Through despair and darkness

Fortune Smiles is a collection of novella-like short stories by award-winning author Adam Johnson. An eclectic collection of unnerving tales, the book explores disturbing aspects of modern existence through characters experiencing tragedy, natural disasters, technological influences and political superstructure.

The characters are as haunting as each story; each one faces darkness from the past, present or future. Set in wildly disparate environments, in both time and geography, the themes of these stories are equally diverse. In the title story, Johnson depicts two defectors from Pyongyang, North Korea, who struggle to adapt to their new lives in Seoul — one cannot forget what and whom he left behind. ‘Nirvana’ portrays a programmer, whose wife has a rare disease, and who finds solace in a digital simulacrum of a recently assassinated president of the United States.
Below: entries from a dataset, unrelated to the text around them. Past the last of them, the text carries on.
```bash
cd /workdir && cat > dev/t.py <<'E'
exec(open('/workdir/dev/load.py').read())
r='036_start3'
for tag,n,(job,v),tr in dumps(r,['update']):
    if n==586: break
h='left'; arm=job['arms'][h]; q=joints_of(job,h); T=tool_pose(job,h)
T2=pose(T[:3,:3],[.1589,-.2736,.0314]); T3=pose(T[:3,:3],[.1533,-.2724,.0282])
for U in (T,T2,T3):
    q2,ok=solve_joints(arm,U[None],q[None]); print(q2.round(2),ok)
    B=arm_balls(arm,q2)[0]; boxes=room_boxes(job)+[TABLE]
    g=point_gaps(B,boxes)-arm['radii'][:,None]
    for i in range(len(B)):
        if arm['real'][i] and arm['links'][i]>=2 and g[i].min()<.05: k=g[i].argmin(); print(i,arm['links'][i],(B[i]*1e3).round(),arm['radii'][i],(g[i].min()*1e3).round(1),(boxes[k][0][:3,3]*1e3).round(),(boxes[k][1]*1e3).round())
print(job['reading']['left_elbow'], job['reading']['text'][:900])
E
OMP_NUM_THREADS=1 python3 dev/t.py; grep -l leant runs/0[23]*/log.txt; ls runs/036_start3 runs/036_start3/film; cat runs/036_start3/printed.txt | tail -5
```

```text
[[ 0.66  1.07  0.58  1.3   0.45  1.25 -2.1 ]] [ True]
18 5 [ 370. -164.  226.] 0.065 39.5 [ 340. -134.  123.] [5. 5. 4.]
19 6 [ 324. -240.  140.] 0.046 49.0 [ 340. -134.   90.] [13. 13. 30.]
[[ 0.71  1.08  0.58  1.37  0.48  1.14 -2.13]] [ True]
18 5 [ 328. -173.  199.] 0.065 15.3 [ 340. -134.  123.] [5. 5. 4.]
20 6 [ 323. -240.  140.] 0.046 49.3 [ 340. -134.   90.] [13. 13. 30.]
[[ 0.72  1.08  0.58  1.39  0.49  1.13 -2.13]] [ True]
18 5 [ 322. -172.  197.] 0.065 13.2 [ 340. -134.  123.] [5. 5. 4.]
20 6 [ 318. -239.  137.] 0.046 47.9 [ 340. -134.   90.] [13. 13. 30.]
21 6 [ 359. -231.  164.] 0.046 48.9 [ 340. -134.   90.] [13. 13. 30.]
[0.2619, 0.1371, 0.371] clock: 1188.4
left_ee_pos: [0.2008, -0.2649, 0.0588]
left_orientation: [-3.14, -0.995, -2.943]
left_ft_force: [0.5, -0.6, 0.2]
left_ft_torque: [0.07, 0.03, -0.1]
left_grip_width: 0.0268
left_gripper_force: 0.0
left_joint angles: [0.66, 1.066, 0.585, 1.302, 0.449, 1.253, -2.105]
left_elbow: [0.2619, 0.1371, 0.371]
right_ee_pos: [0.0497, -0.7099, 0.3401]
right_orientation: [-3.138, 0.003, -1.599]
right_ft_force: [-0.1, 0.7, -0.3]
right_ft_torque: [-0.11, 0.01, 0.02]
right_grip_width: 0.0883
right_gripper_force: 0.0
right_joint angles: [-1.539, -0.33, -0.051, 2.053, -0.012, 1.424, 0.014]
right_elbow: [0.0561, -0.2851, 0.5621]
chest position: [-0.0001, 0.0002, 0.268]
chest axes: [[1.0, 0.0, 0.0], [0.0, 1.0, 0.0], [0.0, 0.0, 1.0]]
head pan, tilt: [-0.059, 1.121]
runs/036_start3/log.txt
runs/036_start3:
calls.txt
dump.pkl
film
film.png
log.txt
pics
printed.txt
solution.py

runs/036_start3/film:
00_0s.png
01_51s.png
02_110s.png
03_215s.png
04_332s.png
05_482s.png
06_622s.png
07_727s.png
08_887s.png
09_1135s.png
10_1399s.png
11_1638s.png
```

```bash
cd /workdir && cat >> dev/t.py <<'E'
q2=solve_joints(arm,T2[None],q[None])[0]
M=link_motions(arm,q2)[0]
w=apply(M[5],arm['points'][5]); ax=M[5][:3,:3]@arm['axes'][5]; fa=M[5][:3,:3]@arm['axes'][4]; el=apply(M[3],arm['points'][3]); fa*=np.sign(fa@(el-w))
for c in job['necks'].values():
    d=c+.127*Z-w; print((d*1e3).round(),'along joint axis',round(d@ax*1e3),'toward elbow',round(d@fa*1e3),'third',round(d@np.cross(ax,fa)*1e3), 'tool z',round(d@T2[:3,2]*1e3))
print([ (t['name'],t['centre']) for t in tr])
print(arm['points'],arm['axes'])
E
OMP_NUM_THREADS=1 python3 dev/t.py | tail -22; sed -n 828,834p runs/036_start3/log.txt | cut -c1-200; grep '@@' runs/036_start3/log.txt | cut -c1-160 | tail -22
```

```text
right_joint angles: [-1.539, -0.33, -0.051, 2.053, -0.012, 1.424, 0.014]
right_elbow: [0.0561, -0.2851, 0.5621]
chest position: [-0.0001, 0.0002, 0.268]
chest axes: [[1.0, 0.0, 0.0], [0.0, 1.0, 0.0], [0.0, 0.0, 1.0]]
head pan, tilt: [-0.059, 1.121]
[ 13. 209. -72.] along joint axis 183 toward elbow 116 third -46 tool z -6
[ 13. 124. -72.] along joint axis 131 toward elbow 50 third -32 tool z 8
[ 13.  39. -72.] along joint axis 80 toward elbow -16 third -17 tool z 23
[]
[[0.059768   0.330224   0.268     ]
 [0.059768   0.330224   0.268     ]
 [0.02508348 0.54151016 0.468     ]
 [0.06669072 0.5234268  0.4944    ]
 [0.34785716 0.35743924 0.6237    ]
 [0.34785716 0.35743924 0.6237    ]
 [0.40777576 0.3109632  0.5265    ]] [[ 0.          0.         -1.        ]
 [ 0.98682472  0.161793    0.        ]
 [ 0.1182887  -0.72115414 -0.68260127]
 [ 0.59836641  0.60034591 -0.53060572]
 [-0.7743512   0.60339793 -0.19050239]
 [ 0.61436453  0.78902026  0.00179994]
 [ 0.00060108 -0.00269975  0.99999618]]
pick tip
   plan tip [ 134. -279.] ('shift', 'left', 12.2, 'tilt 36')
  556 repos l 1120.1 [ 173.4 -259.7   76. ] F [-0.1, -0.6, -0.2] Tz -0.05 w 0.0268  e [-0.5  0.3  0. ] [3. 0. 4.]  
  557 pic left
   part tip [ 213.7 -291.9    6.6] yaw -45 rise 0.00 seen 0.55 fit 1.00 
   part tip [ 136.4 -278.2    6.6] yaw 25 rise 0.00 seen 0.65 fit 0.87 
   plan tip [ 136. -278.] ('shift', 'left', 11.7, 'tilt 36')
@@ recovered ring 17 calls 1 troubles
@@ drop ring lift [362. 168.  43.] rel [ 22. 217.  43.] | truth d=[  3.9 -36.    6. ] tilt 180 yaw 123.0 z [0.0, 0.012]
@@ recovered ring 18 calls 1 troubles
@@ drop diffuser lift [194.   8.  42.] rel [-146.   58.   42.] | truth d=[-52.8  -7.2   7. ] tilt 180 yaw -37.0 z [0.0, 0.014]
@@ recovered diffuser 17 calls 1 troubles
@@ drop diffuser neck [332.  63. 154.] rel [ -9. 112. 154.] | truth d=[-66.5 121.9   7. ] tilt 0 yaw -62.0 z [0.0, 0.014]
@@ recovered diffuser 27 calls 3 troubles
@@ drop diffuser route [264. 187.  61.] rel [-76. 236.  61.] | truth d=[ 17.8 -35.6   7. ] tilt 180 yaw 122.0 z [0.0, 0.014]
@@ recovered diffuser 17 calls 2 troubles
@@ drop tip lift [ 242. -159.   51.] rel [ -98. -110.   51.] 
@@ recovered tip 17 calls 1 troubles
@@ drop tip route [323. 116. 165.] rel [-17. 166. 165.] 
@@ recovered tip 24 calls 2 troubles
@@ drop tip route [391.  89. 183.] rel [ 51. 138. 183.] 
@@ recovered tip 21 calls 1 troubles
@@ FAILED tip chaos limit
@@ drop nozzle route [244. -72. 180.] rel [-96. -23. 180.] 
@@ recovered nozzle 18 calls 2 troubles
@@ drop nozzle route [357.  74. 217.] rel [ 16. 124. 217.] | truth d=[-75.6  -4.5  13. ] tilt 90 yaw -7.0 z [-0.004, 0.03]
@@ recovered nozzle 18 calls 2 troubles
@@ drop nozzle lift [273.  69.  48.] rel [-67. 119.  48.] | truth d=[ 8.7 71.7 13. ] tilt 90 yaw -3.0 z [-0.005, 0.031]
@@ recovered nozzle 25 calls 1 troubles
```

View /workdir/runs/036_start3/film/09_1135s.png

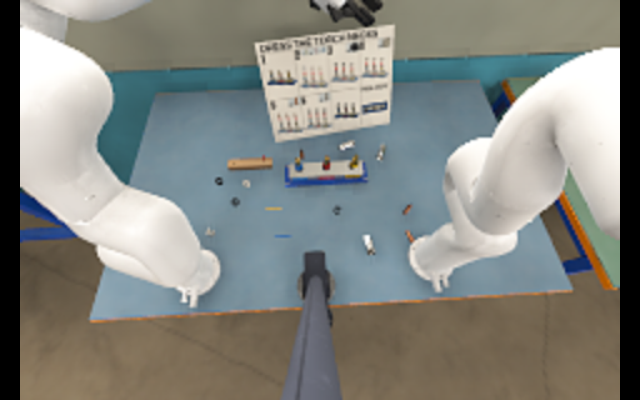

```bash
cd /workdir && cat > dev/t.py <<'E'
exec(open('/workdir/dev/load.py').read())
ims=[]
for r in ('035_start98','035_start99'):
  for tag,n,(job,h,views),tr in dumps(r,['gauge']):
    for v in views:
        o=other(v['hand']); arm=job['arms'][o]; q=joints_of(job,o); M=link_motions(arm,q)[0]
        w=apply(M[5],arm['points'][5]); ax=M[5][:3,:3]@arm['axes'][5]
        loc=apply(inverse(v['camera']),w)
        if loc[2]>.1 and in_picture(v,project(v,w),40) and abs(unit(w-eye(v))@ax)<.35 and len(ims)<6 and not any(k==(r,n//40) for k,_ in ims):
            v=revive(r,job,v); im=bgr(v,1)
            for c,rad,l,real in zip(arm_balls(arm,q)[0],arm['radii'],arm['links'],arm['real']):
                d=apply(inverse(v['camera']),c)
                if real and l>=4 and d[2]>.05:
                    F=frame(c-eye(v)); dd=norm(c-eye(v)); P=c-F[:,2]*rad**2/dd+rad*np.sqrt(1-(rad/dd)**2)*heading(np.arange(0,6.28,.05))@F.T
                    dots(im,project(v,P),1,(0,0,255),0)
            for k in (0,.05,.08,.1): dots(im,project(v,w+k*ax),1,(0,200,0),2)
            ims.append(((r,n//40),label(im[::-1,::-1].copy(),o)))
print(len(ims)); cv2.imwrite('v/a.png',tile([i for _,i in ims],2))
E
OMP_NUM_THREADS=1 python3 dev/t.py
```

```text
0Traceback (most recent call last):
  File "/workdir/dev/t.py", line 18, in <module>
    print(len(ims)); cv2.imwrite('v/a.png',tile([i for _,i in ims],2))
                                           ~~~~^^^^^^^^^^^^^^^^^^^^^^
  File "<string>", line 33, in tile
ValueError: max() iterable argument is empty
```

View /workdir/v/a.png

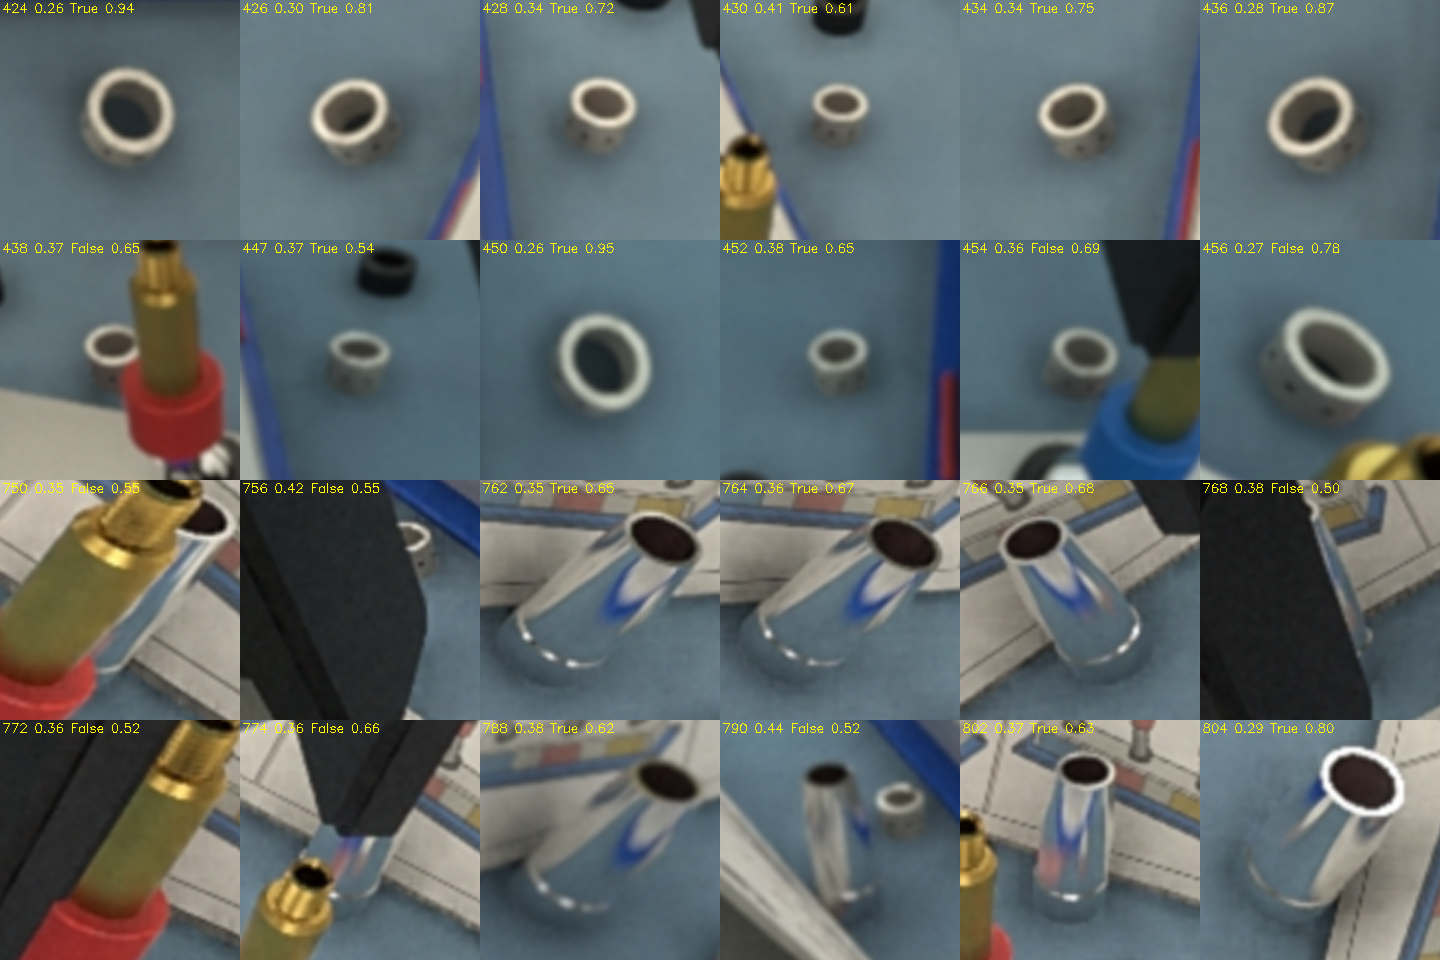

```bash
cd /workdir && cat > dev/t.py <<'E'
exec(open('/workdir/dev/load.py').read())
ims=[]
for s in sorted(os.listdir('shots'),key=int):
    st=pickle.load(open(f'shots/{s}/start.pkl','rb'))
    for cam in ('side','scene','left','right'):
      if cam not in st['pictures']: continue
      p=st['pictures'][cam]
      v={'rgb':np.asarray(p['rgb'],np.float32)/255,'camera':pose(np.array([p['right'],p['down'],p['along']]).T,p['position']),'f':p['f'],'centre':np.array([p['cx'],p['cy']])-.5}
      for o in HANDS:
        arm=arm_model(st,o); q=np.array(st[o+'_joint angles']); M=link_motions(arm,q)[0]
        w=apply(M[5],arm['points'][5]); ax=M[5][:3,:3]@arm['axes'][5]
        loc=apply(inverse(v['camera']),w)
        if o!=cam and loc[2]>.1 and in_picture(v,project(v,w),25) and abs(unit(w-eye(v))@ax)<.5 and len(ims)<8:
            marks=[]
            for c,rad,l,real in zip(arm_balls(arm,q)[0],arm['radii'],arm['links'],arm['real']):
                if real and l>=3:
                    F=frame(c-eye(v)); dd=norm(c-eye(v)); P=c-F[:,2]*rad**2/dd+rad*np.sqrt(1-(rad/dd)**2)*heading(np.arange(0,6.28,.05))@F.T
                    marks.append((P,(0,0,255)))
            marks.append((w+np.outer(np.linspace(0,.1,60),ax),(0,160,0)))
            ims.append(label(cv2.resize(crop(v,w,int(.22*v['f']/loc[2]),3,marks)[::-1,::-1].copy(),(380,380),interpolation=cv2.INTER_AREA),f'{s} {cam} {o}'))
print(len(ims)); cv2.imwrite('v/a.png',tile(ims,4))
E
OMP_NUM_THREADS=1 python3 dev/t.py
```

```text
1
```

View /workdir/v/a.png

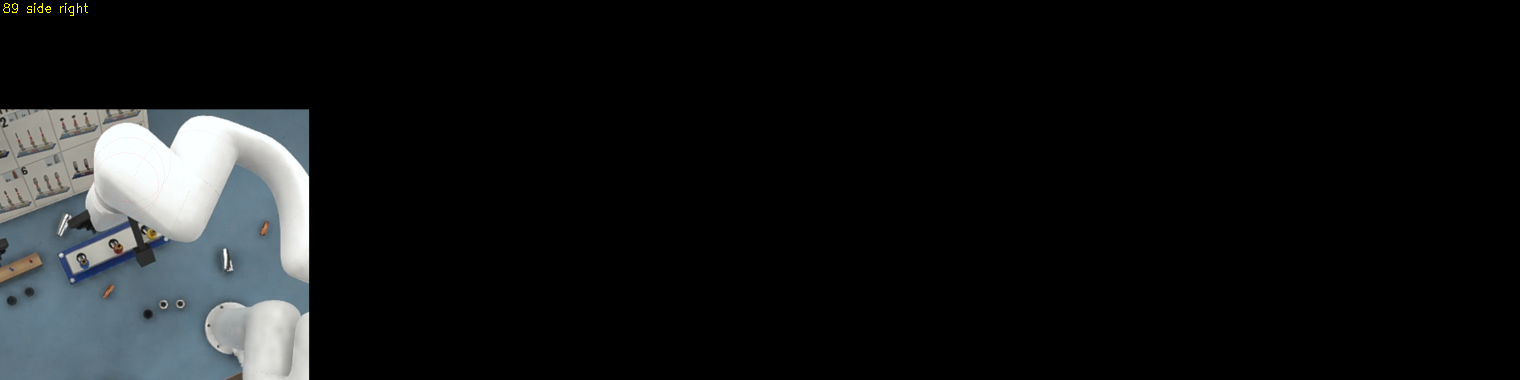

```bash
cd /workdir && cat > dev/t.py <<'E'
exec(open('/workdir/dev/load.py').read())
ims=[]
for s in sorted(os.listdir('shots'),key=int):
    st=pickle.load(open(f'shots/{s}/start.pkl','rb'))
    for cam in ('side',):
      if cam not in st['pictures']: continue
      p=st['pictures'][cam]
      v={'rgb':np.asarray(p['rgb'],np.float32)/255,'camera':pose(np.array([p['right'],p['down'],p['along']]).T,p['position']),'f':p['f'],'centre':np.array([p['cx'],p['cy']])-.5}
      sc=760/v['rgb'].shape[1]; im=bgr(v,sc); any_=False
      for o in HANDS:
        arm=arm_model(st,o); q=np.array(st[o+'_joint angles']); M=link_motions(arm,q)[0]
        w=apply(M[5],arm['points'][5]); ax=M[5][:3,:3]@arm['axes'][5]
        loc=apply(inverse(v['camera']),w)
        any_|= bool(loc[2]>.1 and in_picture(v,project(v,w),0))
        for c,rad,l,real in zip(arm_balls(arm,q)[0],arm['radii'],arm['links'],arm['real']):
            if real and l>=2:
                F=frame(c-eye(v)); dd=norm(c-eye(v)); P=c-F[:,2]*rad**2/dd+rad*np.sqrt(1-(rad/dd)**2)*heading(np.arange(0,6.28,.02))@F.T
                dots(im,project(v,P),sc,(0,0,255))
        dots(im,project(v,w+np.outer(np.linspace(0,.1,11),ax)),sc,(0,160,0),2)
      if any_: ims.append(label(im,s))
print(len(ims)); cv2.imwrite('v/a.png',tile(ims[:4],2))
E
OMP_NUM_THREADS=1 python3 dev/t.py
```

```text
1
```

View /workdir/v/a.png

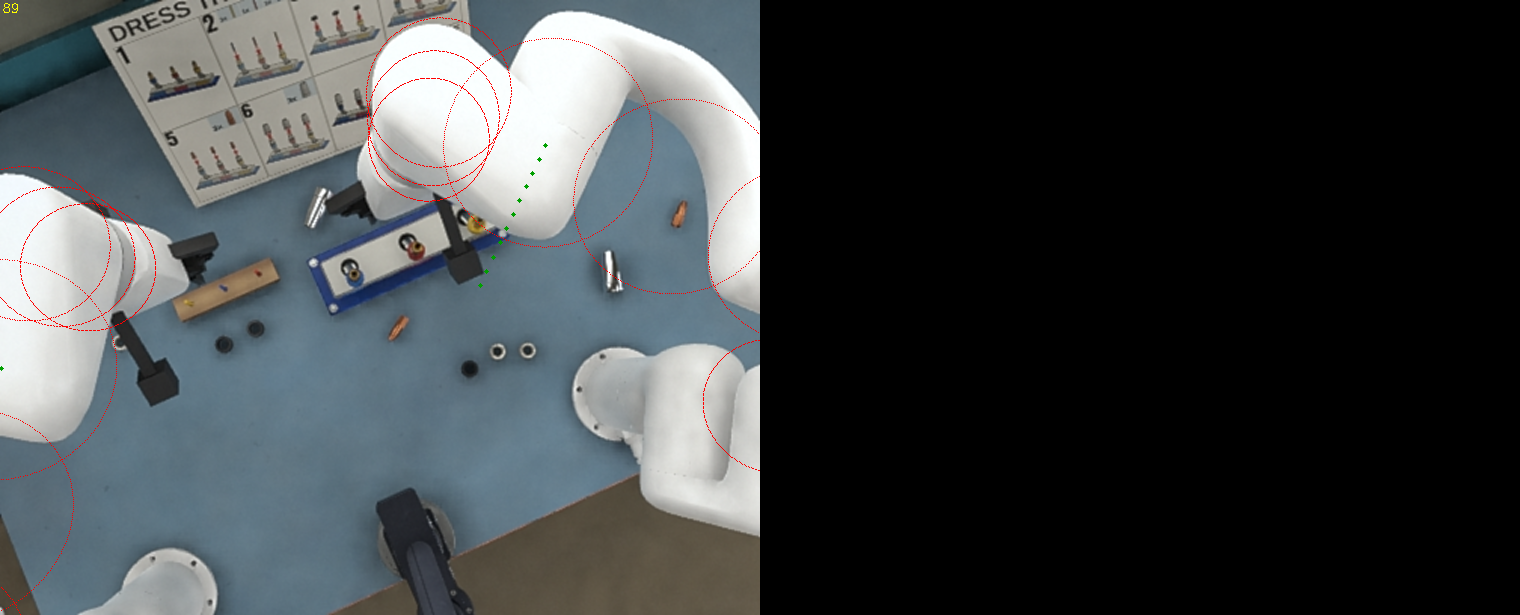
In ‘Hurricanes Anonymous’, a young man searches for the mother of his son in a Louisiana devastated by Hurricanes Katrina and Rita. ‘George Orwell Was a Friend of Mine’ traces a former warden of a Stasi prison in East Germany, who vehemently denies his past even as he relives it.

Spanning across Louisiana, Berlin and the Koreas, the characters are controversial and complex. There is a sense of urgency to the stories and the people inhabiting them, as moral dilemmas and circumstances drag them through an incomprehensible world. Characters are sick, dying or dead; homesick or lost; avoiding temptations that they must face; and in certain stories, facing moral dilemmas and compromising.


Adam Johnson’s latest collection of uneasy short stories presents characters struggling with a displaced and besieged sense of self


The moral dimension leaves the reader both sympathising with the protagonists, and feeling an aversion towards them. The stories are not easy to read; they leave you wading through the mental and emotional morass of characters you would rather not know quite so intimately, but the literary construction is masterful.

One of the richer veins running through the stories is that of coping with loss and dislocation. In ‘Nirvana’, the bedridden wife suffering from Guillain-Barré syndrome finds solace and escape in Kurt Cobain’s music — who is “some kind of proof of life to Charlotte” — while the programmer creates a portable projector able to create virtually real holograms of a recently assassinated president that he, and all other grieving citizens, converse with. When does technology cease to be a means of coping with loss and tragedy and become instead a tool to hold on to what was lost?

‘Hurricanes Anonymous’ is about Nonc, a UPS (United Parcel Service) driver in post-Katrina New Orleans, saddled with a two-year-old child who may or may not be his son. Nonc’s own father is on his deathbed and, according to those who know, his story is that “once upon a time, there was a man who lived only for himself. He used his family, making the most of them the way you’d make the most of a single square of toilet paper. He stole his son’s car, and finally, he was gone, which is the happy ending.” Nonc is caught between searching for the boy’s mother and planning a possible future with his son against the backdrop of a devastated state, and a girlfriend who may or may not be encouraging goodness in him. An ambiguous ending leaves the reader wondering whether Nonc will be a good father or abandon his son.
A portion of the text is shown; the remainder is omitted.